James Bond cover art goes on display

LONDON (AP) - April 21, 2008

A new exhibition of 007 book covers charts the changing image of the suave British spy and his world of fast cars, luxury casinos and alluring women.

Ranging from the 1950s to the present day and spanning the globe - there are Bond books in English, German, Japanese, Greek, Hebrew and even an Italian comic-book version - the artwork reveals how Bond's unique brand of glamour has been adapted to widely differing times and places.

"The books have been in print since they were first published, and have now been printed in almost every language," said Selina Skipwith, curator of "Bond Bound: Ian Fleming and the Art of Cover Design." The show opens Tuesday at the Fleming Collection gallery in London.

She said the covers "are a great survey of taste, and of what was permissible. The U.S. is much happier with guns, while the Europeans are much more relaxed about nudity."

The earliest cover, from the 1955 paperback edition of Bond's debut, "Casino Royale," shows a strangely bland Bond, bow-tied and with a carnation in his buttonhole, seated at a poker table.

Later covers are slicker and racier - near-naked women, gleaming guns and glimmering diamonds are popular motifs.

"Once you get into the late '60s, the covers get more and more glamorous," Skipwith said. "Then with the rise of feminism, the glamorous ladies disappear."

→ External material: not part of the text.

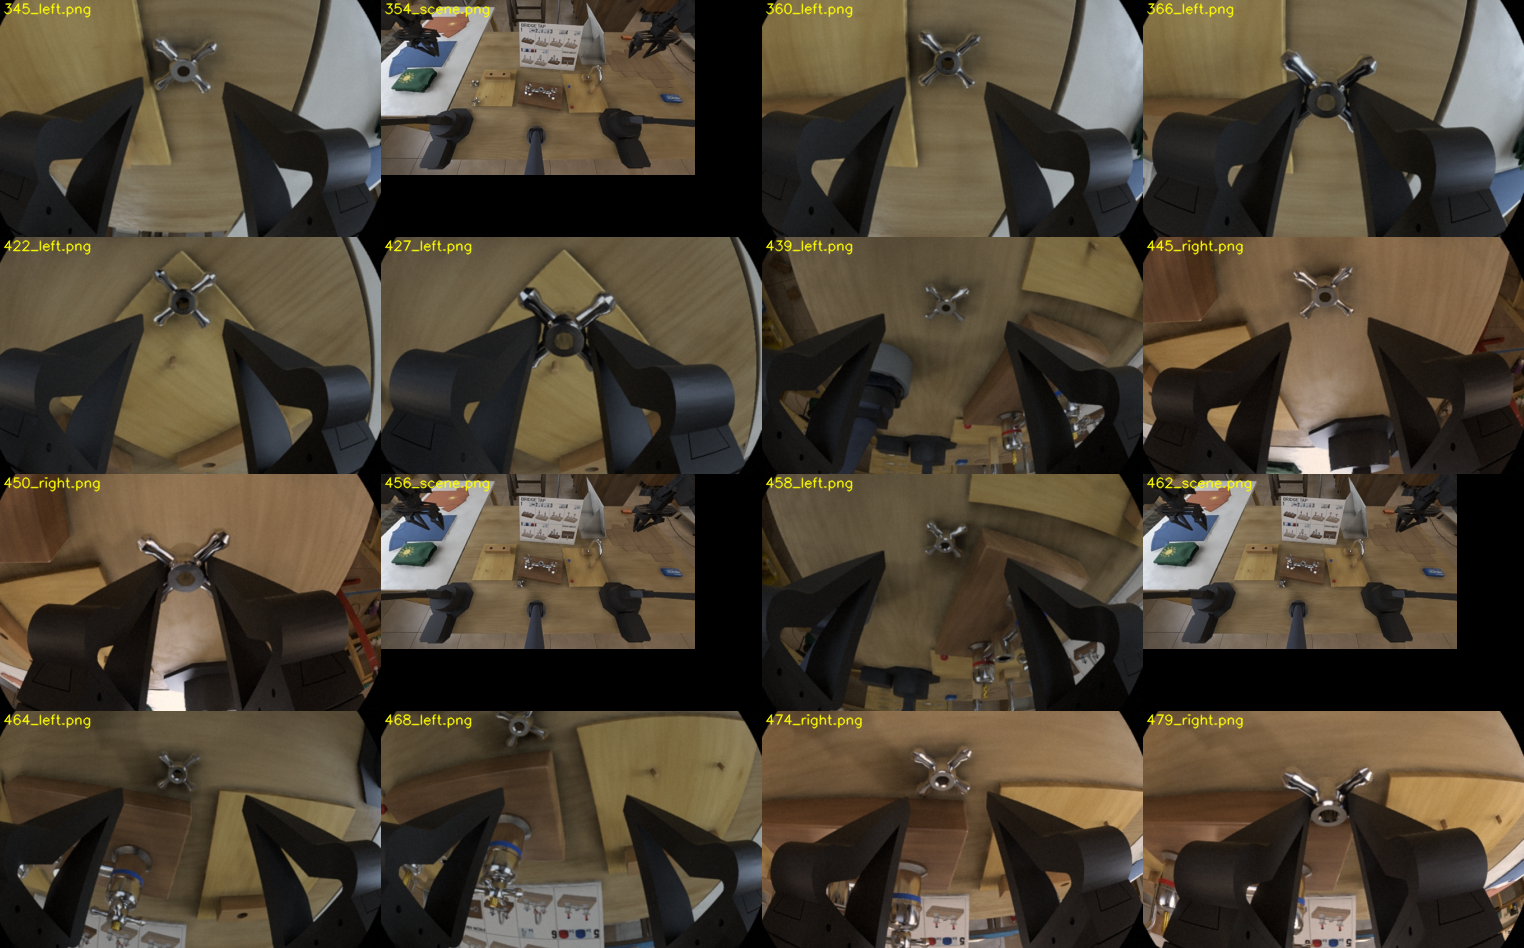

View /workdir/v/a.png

But only for a time. The newest covers in the show - Michael Gillette's designs for an upcoming Penguin reissue of the series - feature naked female forms, stylized and given a deliberately retro feel.

The exhibition is one of several events marking the centenary of the birth of Bond's creator, Ian Fleming. It is being staged at the Fleming Collection, a gallery in London's affluent Mayfair district - Bond would feel right at home - which houses art from Flemings investment bank, founded by the writer's grandfather.

Drawing on Fleming memorabilia from collectors around the world, the exhibition also includes film posters, original manuscript pages, correspondence between Fleming and his publishers, and letters to readers. The items reveal Fleming to have been both conscientious and playful at answering fan mail.

In one letter, he reassures a worried reader that Bond - poisoned with blowfish venom in the cliffhanger ending of "From Russia With Love" - will soon be fit for duty. Meanwhile, a fan letter from Playboy publisher Hugh Heffner suggests Bond - or Fleming himself - might like to pay a visit to the Playboy Mansion.

Ajay Chowdhury, editor of Bond fan magazine Kiss Kiss Bang Bang, welcomed the exhibition's focus on Fleming's books, overshadowed by the hugely popular film franchise and often dismissed - even by Fleming himself - as mere potboilers.

"We think of Bond in terms of the films but the root of it is in the novels," Chowdhury said. "They are not just action techno-thrillers. They are very much about relationships. Fleming disparaged them as mere thrillers, but he put a lot of his soul in them."

"Bond Bound" is at the Fleming Collection in London until June 28, and will travel to Edinburgh, Scotland, New York and Los Angeles later this year.